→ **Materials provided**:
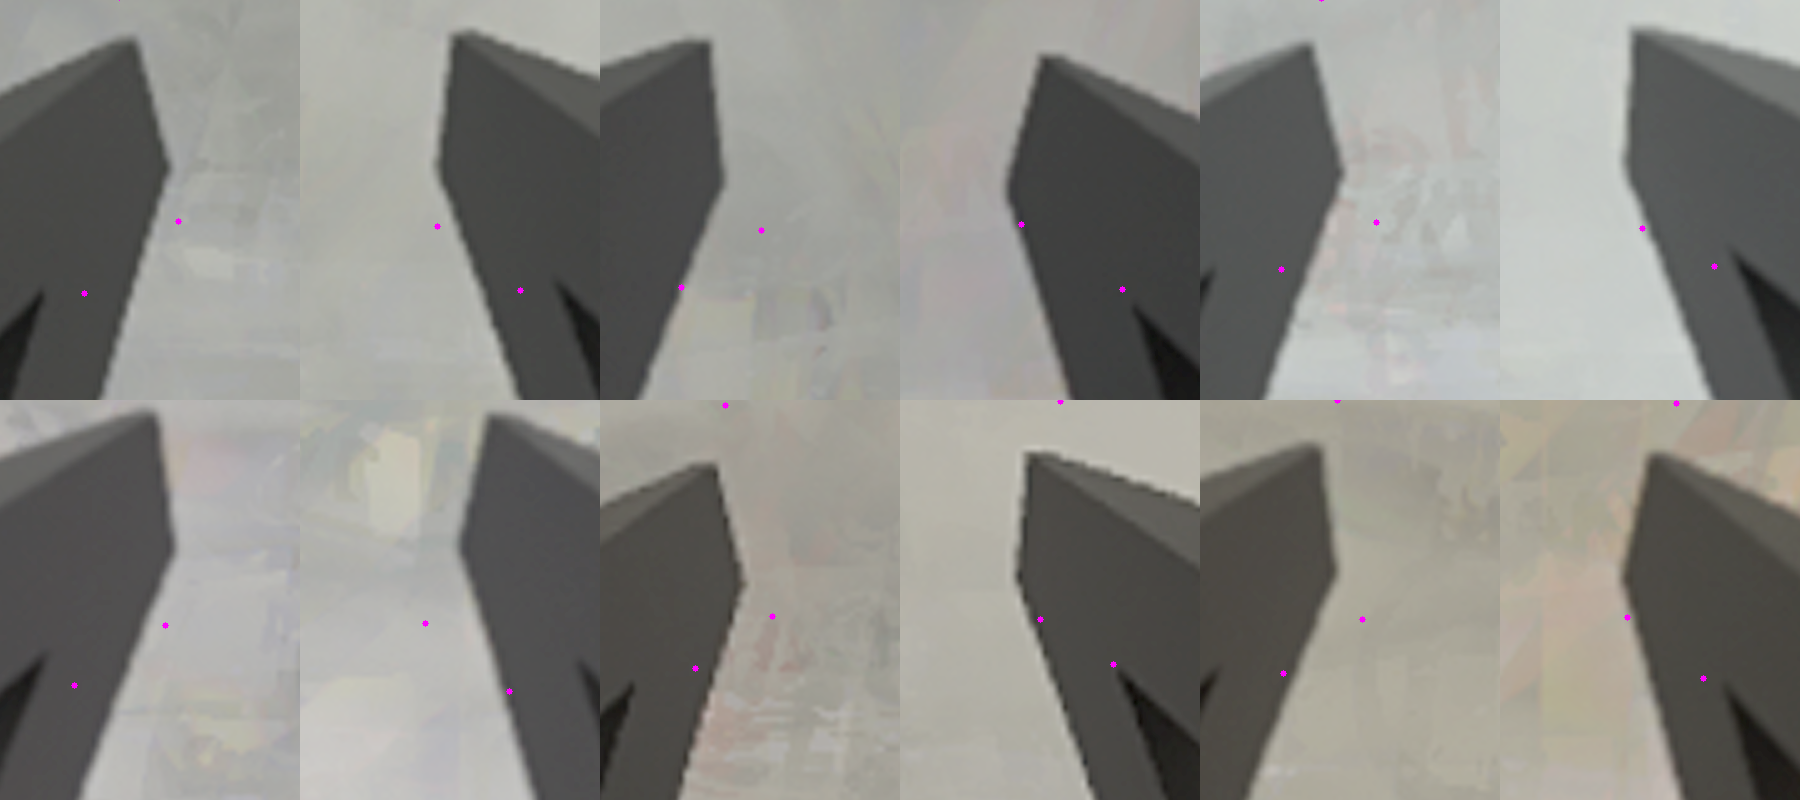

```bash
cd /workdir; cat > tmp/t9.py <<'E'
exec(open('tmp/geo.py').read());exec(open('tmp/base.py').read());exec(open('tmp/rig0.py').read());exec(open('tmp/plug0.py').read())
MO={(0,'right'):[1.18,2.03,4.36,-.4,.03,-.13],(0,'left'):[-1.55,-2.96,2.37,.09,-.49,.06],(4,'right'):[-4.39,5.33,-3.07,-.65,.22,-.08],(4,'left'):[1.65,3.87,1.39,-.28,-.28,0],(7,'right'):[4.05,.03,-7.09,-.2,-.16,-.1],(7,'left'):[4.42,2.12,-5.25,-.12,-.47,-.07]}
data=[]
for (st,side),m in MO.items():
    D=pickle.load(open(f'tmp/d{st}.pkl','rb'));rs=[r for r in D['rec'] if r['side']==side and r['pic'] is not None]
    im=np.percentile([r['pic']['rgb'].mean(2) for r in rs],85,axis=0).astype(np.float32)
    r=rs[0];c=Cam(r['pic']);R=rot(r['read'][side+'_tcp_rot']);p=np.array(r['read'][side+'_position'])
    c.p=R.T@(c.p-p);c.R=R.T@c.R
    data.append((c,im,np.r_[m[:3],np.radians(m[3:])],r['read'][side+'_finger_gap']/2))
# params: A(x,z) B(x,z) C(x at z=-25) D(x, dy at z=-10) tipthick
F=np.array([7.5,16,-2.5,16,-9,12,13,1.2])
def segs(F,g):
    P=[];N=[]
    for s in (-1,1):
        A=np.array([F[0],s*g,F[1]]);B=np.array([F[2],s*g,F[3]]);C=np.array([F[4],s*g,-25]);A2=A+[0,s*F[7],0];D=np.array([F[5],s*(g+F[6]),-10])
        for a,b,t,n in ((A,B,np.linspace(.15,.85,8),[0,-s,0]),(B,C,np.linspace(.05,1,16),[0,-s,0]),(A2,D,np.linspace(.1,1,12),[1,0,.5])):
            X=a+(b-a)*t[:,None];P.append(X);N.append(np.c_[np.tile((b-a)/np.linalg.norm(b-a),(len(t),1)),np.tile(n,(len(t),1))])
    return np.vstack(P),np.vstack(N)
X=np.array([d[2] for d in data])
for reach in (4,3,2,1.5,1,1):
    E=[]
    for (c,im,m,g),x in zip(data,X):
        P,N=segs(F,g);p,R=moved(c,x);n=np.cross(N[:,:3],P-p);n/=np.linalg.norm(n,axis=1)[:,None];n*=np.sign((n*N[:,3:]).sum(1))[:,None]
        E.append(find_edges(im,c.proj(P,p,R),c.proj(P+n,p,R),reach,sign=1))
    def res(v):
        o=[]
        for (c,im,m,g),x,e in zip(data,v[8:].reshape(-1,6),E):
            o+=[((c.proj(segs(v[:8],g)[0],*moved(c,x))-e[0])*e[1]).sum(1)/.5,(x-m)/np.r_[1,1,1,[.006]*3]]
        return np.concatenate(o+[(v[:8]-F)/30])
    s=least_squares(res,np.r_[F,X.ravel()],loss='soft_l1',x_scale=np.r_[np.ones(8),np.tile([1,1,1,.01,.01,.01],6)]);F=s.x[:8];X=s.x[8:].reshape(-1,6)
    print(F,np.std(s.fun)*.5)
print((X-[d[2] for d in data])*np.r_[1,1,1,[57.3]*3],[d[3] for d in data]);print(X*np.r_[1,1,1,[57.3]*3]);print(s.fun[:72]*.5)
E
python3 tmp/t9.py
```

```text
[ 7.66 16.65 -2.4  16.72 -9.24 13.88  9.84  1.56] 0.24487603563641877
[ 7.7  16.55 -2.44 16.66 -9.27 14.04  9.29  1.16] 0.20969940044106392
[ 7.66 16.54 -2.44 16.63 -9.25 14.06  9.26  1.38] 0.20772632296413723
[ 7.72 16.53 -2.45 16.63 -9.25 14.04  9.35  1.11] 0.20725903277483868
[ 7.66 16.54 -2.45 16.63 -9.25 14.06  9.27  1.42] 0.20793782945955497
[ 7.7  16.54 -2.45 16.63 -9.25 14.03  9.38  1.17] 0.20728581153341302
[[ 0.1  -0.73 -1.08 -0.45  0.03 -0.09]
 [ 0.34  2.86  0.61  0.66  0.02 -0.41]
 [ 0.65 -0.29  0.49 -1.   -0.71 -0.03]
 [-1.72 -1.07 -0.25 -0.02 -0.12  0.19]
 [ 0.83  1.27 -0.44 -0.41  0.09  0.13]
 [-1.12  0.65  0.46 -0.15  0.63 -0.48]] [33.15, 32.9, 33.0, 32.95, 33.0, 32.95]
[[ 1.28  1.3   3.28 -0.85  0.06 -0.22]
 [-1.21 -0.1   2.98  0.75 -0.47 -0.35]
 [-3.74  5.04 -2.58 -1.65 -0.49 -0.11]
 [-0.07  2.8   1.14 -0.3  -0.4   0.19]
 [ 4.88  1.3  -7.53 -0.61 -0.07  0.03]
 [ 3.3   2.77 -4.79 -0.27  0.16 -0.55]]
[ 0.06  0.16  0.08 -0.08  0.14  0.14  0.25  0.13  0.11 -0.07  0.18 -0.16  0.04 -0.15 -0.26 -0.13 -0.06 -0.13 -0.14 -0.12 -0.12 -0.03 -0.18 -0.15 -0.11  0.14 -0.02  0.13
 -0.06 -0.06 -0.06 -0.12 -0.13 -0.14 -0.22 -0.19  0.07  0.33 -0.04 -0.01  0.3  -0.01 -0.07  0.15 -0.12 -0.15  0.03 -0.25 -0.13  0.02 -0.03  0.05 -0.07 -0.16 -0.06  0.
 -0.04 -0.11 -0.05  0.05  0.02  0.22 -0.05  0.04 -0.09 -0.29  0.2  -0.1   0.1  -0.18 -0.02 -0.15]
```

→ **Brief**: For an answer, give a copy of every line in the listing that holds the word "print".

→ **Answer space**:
    print(F,np.std(s.fun)*.5)
print((X-[d[2] for d in data])*np.r_[1,1,1,[57.3]*3],[d[3] for d in data]);print(X*np.r_[1,1,1,[57.3]*3]);print(s.fun[:72]*.5)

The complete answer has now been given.